About That Facebook User Manipulation Study

By now, most of you have probably heard about Facebook's study which tweaked users' news feeds to see whether doing so affected their moods.  The study was aparently conducted in response to reports that some FB users were getting bummed out by reading all the wonderful things happening to their shiny friends.  According to FB's study, this was not true.  They found that happy news led to happier posts and negative news resulted in more negative posts, leading the researchers to conclude that moods were contagious.  (My take on the results of that study below).  Facebook claimed that users consented to being part of this experiment when they agreed to the company's terms of service.  Public outrage ensued but even among the outraged, there was a consensus that Facebook "legally" had a right to do this because of the terms of use even if ethically, they should have refrained (or at least obtained active consent).

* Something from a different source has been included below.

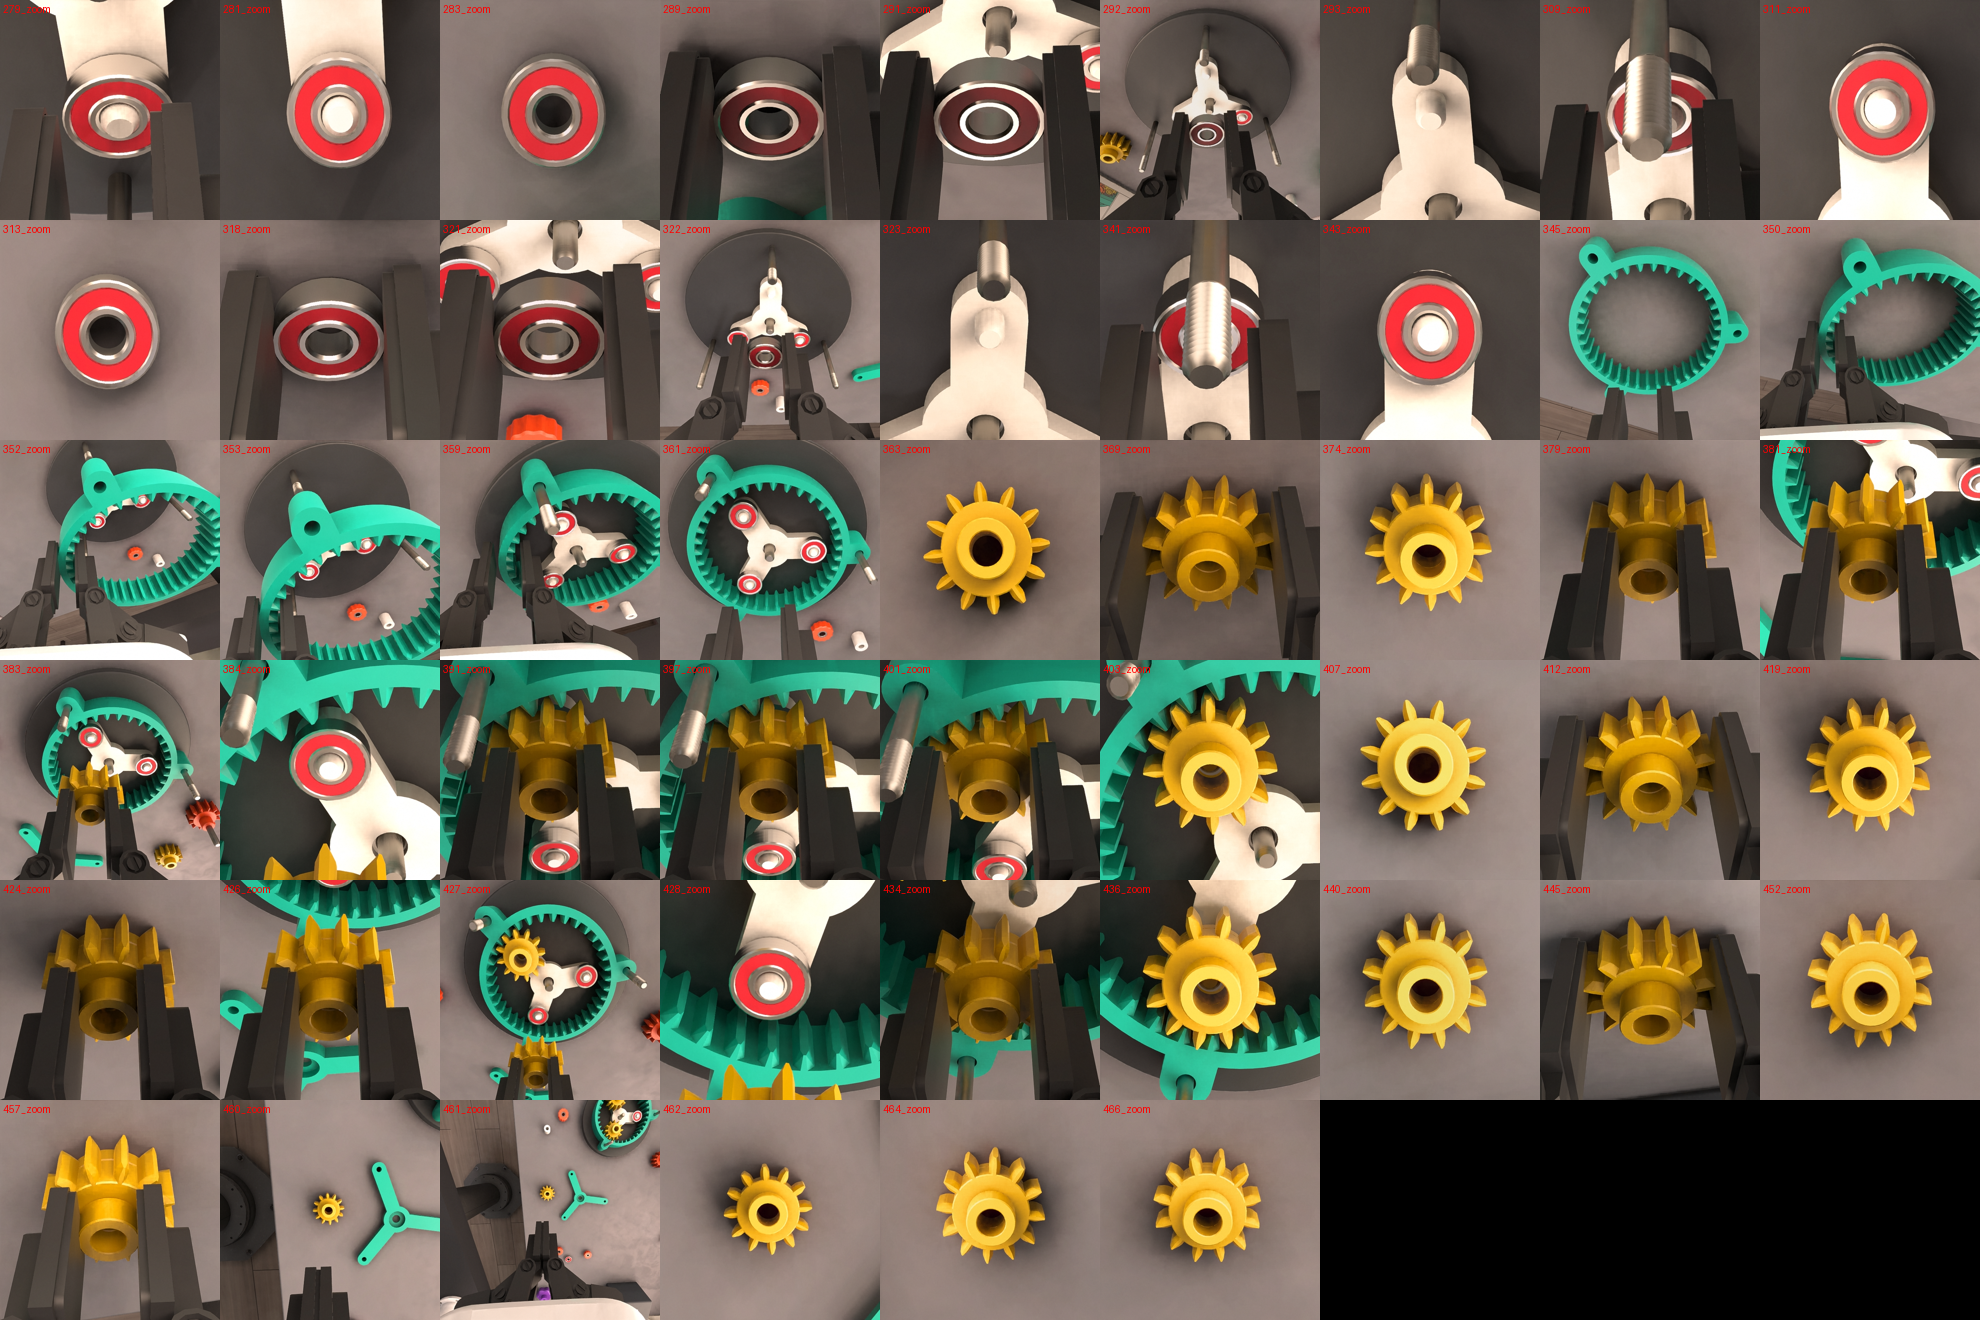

Such is the rhetorical power of a contract, even one that nobody reads.

I think it's at least questionable whether Facebook's terms of use gave it the right to conduct this user manipulation study and not just, as  Kashmir Hill of Forbes points out, because the word "research" didn't appear in their Data Use Policy until four months after the study took place.  As contracts profs know, the under-utilized and under-enforced implied covenant of good faith and fair dealing applies to contracts and is recognized under California law (which governs FB's Terms).  The broad language of the data usage policy makes it sound like Facebook will use data to improve its services, not to test whether their users get happy or sad if they manipulate news feeds.  Other provisions of FB's agreement with users make it reasonable to reach that conclusion (to keep its services "safe and secure"; to provide users with location features and services, "to make suggestions to you, for internal operations").  Even the language regarding research -- "for internal operations, including troubleshooting, data analysis, testing, research and service improvement" -- when read in context (which it should be), indicates that the purpose of using the data is to enhance the user experience, not to manipulate user behavior. 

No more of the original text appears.